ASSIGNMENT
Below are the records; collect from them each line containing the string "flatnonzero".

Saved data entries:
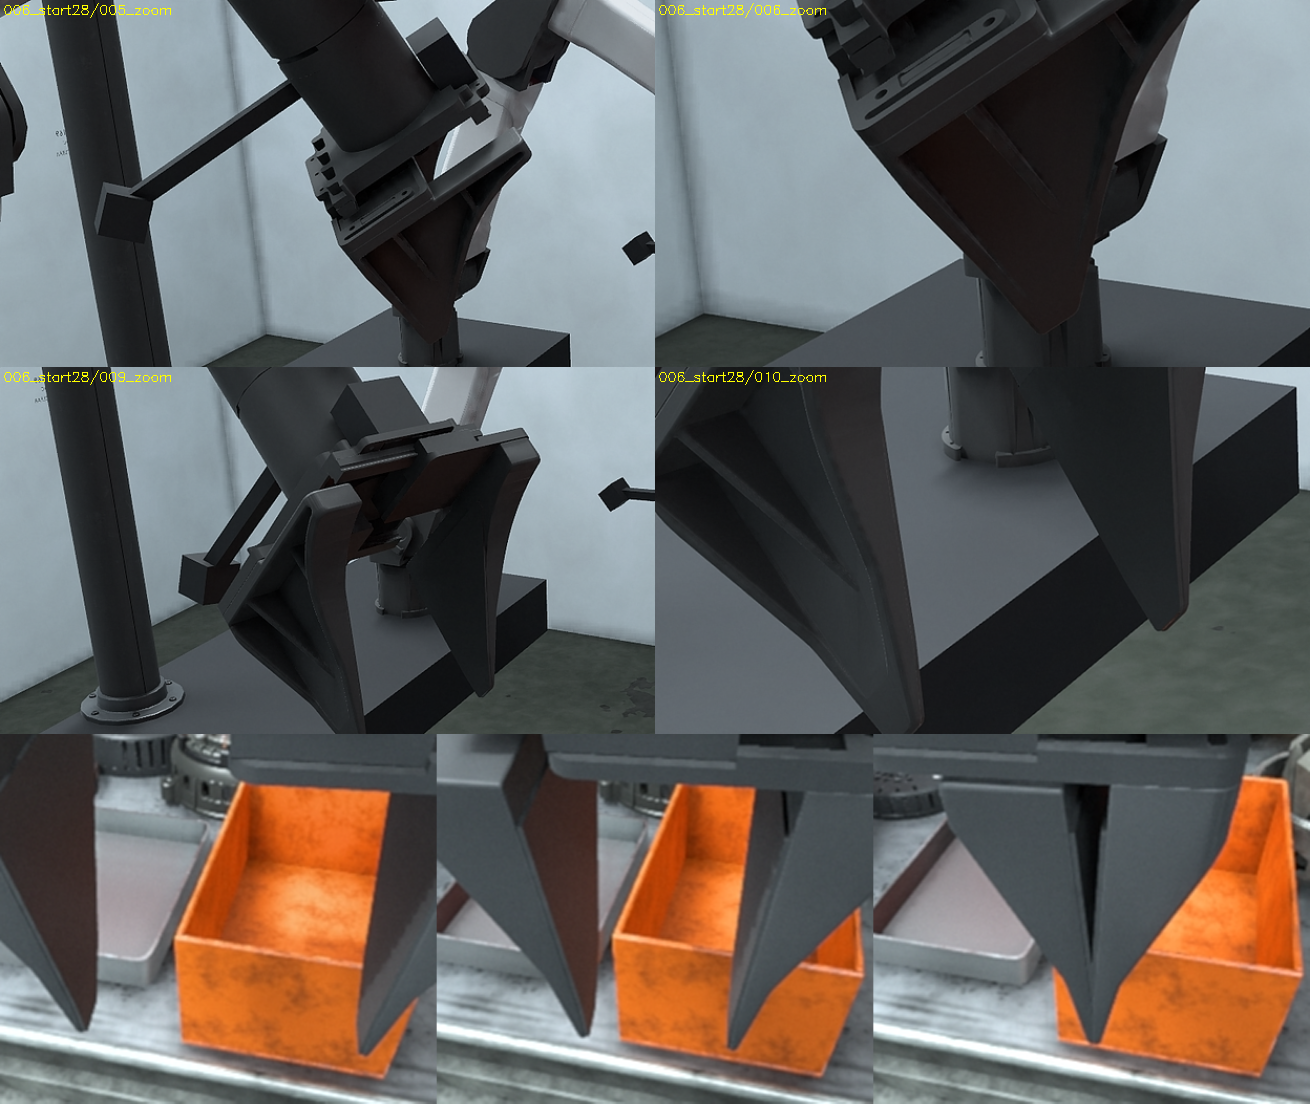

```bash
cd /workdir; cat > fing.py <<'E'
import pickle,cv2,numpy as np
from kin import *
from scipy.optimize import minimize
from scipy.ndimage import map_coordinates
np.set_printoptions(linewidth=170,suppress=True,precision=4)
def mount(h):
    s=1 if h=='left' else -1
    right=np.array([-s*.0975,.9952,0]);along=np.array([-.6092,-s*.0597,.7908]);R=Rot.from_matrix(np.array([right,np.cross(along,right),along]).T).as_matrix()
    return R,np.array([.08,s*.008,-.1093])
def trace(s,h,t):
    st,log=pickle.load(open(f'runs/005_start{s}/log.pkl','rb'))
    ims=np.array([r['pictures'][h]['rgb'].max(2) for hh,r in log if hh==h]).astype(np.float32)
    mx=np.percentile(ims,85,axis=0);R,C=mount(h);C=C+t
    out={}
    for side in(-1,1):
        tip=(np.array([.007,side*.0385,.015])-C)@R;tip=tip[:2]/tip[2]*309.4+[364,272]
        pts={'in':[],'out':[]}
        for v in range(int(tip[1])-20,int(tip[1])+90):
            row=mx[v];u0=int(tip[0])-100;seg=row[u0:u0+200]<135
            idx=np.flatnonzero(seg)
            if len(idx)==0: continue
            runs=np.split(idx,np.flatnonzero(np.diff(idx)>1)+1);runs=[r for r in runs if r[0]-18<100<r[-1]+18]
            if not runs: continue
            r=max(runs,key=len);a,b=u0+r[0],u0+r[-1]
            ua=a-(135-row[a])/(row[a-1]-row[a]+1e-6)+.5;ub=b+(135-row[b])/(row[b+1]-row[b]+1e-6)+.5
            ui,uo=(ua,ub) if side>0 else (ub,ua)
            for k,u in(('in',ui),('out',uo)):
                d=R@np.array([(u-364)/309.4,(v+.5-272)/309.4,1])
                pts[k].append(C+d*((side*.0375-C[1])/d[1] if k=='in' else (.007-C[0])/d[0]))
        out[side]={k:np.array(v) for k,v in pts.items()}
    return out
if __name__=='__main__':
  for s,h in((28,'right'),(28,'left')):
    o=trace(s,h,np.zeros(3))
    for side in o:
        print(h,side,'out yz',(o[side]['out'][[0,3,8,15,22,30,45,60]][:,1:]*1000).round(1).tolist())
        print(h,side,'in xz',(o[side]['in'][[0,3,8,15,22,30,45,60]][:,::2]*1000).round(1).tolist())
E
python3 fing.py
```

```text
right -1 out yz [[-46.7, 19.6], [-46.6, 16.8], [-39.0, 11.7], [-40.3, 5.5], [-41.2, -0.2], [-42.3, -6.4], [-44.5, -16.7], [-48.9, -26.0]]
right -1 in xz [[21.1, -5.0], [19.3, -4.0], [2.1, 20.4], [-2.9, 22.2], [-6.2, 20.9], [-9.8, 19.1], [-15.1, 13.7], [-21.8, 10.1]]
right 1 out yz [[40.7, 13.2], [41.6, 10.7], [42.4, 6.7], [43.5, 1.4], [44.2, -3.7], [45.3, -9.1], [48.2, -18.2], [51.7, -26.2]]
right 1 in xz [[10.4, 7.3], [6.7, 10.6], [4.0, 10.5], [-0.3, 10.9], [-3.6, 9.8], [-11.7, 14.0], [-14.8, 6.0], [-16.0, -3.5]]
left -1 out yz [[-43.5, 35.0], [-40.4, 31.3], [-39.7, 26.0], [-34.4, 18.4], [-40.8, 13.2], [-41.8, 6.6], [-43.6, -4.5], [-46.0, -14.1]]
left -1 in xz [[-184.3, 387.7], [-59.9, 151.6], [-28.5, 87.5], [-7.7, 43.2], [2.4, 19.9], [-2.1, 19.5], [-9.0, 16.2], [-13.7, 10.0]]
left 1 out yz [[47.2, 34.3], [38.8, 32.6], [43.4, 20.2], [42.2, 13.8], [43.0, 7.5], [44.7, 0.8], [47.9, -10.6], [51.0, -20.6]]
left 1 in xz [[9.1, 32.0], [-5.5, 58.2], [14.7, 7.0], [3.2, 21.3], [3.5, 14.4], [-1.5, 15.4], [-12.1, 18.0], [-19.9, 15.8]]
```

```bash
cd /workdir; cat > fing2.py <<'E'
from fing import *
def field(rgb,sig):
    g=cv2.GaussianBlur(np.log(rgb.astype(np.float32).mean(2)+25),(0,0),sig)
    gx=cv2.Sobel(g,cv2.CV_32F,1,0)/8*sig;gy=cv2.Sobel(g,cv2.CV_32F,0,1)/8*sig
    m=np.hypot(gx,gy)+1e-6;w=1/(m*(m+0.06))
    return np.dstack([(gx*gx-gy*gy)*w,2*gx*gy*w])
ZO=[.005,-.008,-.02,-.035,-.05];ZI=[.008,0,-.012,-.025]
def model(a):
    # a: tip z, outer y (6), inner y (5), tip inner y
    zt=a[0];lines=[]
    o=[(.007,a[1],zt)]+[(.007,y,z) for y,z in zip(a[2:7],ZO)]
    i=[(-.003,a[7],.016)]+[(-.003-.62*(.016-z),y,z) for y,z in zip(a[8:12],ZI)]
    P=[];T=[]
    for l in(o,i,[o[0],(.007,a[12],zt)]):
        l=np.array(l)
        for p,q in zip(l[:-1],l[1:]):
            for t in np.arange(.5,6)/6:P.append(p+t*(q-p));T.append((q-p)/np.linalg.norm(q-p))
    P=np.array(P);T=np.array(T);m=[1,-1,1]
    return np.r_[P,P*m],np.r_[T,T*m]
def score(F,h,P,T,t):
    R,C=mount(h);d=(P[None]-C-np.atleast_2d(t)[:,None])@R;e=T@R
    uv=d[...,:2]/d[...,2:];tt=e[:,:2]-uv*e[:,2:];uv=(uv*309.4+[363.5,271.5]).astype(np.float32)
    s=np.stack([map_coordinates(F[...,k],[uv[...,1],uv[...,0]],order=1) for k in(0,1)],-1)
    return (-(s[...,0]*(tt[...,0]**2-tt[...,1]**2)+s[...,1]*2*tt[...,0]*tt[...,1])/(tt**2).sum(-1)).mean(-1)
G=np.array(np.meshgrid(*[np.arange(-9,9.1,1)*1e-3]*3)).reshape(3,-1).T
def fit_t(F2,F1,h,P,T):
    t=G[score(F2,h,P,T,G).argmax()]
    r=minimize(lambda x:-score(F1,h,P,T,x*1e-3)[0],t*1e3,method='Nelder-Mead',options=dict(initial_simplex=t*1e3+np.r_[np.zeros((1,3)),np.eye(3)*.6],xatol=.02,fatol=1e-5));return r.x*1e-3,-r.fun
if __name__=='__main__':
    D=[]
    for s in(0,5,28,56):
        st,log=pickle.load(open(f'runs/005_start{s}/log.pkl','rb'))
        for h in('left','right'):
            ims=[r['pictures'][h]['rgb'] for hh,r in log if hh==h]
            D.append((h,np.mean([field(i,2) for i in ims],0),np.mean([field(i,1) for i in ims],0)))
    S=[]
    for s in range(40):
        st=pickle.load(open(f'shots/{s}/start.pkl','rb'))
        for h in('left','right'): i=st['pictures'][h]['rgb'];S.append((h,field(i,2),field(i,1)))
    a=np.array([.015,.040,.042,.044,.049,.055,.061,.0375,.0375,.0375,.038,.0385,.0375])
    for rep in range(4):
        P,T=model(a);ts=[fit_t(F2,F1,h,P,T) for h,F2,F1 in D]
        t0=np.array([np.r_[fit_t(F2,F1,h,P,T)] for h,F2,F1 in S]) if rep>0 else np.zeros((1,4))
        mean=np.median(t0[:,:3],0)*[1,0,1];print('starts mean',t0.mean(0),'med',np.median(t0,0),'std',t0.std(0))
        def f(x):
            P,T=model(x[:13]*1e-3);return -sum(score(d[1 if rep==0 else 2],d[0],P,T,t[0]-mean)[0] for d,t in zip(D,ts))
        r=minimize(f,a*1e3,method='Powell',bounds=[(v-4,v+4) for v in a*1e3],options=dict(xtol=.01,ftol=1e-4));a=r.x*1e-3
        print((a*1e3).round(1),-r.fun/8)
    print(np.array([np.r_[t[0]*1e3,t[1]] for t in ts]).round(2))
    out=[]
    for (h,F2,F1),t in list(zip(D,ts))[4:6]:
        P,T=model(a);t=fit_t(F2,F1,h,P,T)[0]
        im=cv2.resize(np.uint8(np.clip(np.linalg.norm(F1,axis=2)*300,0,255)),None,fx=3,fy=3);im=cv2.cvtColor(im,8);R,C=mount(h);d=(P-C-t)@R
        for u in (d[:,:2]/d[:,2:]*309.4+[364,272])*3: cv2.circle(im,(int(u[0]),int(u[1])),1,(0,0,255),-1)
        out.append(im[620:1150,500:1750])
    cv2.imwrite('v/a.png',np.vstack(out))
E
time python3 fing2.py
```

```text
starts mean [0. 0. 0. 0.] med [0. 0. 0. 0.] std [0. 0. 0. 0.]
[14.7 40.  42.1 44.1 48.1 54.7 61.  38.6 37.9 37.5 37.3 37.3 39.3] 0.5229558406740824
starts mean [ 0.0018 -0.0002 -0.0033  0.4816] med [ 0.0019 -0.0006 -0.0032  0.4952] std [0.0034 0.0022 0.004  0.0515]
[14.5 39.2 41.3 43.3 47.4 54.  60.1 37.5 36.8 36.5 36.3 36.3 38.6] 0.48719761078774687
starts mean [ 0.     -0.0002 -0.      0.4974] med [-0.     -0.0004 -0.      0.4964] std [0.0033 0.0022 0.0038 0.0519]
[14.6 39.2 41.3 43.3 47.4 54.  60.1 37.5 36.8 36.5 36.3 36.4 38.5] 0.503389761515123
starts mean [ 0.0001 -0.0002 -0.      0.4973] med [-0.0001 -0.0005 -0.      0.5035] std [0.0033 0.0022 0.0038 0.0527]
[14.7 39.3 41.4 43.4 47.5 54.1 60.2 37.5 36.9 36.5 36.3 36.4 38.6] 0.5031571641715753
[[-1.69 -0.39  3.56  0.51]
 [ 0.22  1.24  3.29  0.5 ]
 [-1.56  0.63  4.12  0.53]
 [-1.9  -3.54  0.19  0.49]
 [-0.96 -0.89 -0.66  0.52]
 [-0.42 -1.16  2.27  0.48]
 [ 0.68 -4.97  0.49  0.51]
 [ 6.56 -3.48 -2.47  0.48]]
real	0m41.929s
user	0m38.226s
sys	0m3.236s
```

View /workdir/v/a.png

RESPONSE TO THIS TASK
            idx=np.flatnonzero(seg)
            runs=np.split(idx,np.flatnonzero(np.diff(idx)>1)+1);runs=[r for r in runs if r[0]-18<100<r[-1]+18]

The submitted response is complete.